Ohio cheerleader, Skylar Richardson is charged, two years later, with bashing in her newborn daughter’s skull and burying her in the backyard, days after prom – Defense loses bid to exclude evidence suggesting she set the baby on fire
After two-year battle, defense loses bid to hide evidence suggesting that former teen infanticide suspect set corpse of her new born infant on fire
Brooke Skylar Richardson, will head to court on September 3 in Warren County, Ohio, as jury selection gets underway in her aggravated murder trial
Richardson, now 20, is accused of killing her newborn daughter and then burying the body in her family’s backyard just days after her prom
Prosecutors said the former Ohio high school cheerleader, then 18, bashed in her newborn daughter’s skull and buried her in the yard – Skylar and her family had been worried about community reaction to her out-of-wedlock pregnancy.
The defense is hoping to keep evidence suggesting Richardson may have tried to burn the baby in the wake of her death from emerging at trial – Judge Donald Oda II denied three motions filed by the defense that would have likely delayed the start of the trial, including one for a change of venue
Previous motions were also dismissed to keep a bottle of lighter fluid and Richardson’s diary from being presented as evidence
She is charged with aggravated murder, involuntary manslaughter, endangering children, tampering with evidence and abuse of a corpse
Richardson claims the baby was stillborn
Brooke Skylar Richardson, [L-R], now 20, is headed to court on September 3 in Warren County as jury selection gets underway in her trial
Richardson was put on modified house arrest a little over a year ago, with the judge ruling she would have a curfew of 9pm through 7am and be supervised via GPS monitoring and random home visits.
Her modified release came after her defense team sought a ruling to bar prosecutors from presenting testimony from an obstetrics-gynecology practice’s medical staff, citing physician-patient privilege that she won’t give up.
Prosecutors argued that the privilege doesn’t apply in this case, but were ultimately shot down and forced to delay the start of the trial without that crucial evidence.
Authorities first learned of the baby from a doctor Richardson had visited just a few weeks before she gave birth.
The remains were found soon after, and prosecutors believe that Richardson buried the baby shortly after giving birth.
Richardson was full term when she gave birth to the girl, delivering the child in her bathroom within days after her senior prom.
County Prosecutor David Fornshell said Skylar, as she is known, and her family had been worried about community reaction to her out-of-wedlock pregnancy.
‘Skylar and her family, particularly her mother, were pretty obsessed with external appearances and how things appeared to the outside world,’ he said early in the proceedings.
‘You have a situation where, you know, she’s a cute high school, recent high school graduate; she was a cheerleader described (as) a good girl by her attorney as you heard after the arraignment.
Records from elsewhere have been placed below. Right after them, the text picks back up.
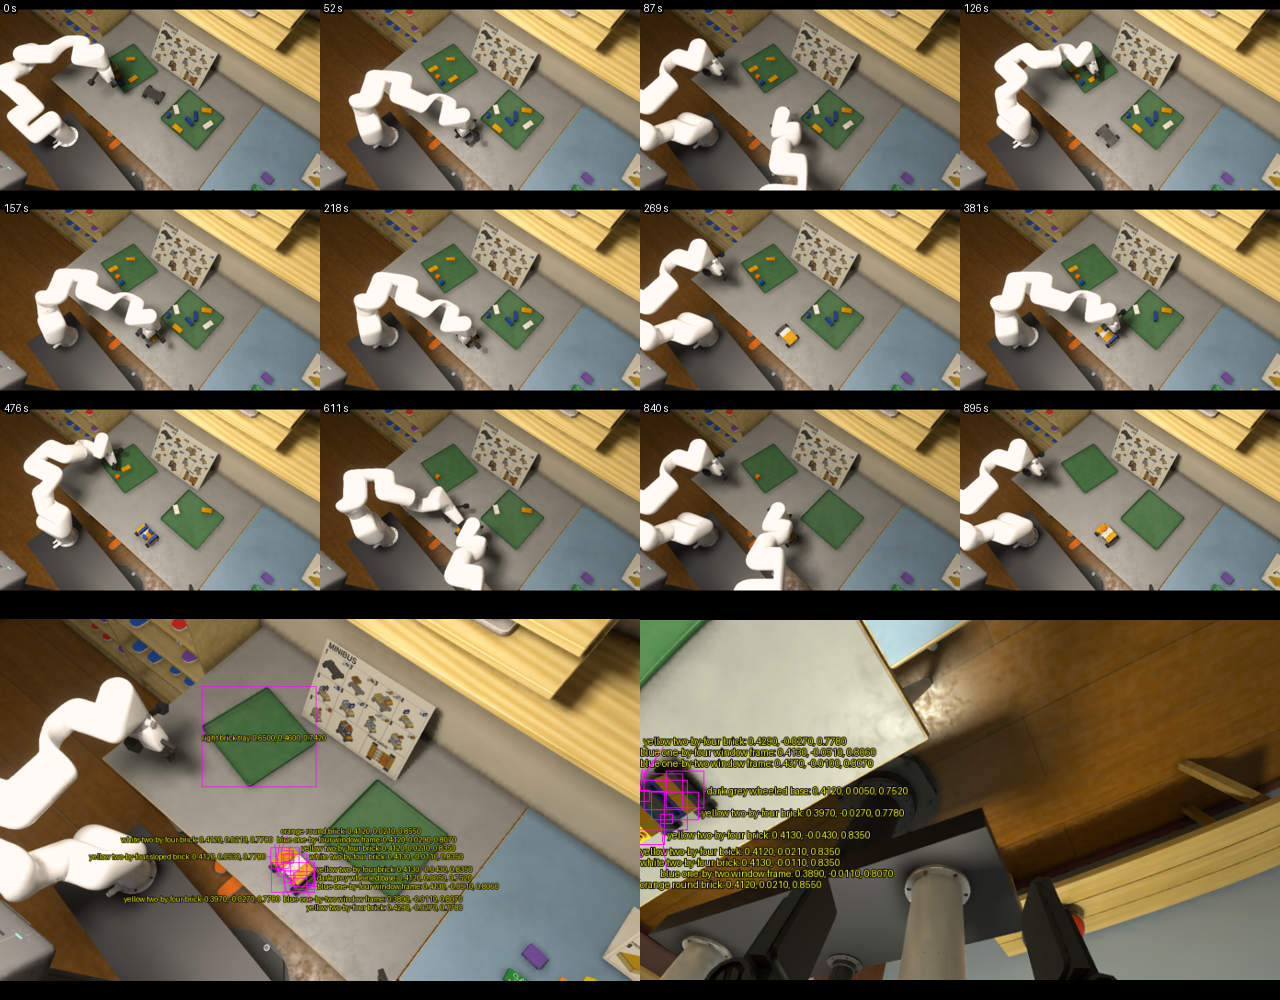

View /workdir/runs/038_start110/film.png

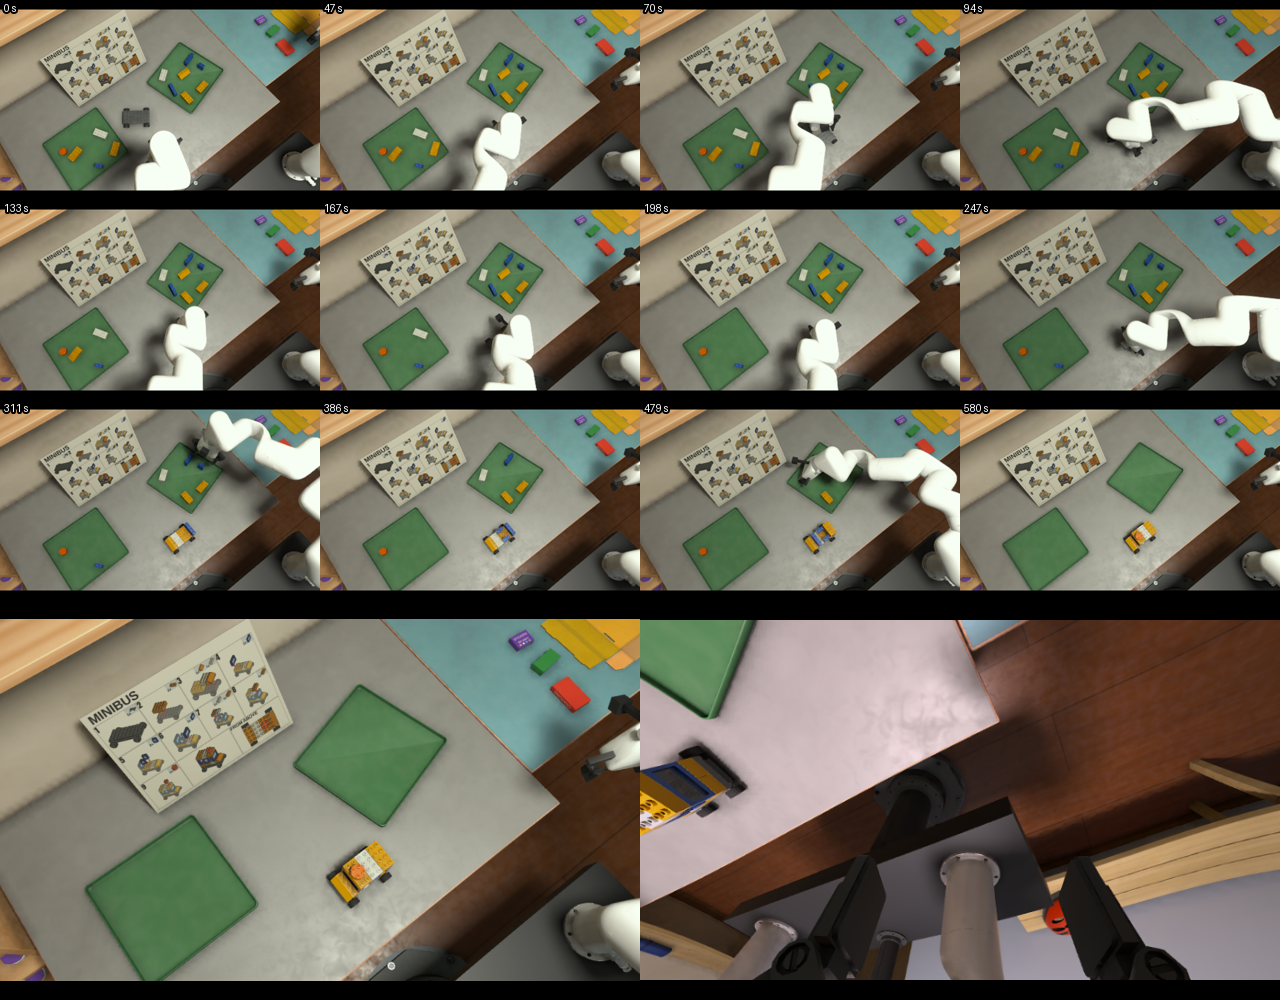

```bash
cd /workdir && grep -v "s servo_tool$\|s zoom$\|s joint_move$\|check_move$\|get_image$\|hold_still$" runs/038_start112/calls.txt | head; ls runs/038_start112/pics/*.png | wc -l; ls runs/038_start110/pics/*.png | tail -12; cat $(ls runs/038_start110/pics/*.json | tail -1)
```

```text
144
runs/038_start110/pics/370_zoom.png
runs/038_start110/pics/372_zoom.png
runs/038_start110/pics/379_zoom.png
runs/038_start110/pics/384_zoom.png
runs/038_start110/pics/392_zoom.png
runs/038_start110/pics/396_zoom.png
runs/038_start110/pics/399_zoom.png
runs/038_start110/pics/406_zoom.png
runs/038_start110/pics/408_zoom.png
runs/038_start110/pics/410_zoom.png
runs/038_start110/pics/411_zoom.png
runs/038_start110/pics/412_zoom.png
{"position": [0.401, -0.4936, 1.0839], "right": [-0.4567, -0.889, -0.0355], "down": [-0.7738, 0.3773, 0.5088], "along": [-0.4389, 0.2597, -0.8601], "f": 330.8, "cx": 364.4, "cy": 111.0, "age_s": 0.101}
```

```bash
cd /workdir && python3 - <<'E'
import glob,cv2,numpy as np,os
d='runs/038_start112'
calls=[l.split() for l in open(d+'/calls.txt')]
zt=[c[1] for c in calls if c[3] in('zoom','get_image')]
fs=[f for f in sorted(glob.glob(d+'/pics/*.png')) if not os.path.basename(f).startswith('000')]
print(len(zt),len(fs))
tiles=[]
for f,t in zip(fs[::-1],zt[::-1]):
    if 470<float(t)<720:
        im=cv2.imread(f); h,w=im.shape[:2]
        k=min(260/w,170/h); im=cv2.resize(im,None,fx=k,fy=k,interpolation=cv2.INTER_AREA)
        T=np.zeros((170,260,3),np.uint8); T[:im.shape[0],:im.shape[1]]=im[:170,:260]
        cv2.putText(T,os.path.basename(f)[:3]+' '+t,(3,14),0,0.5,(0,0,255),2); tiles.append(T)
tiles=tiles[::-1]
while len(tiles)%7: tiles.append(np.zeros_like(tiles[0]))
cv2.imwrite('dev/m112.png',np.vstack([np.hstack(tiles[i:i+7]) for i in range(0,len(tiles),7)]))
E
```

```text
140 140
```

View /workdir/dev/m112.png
And I think that kind of perception is one that Skylar wanted to perpetuate and her mother wanted to perpetuate.’
The defense continues to claim the child was delivered stillborn.
Mounting a furious campaign to avoid trial, her defense attorneys have blasted prosecutors for ‘a false narrative’ that sensationalized the case.
Their client didn’t kill the baby, and an expert witness concluded there was no sign of burning or of trauma that would have caused the baby’s death.
‘What started as an 18-year-old high school girl who was frightened and saddened because of giving birth to a stillborn baby whom she named Annabelle and then telling her doctor of the stillborn and burial in the backyard turned into something sinister and grotesque,’ they said in a motion to move the trial.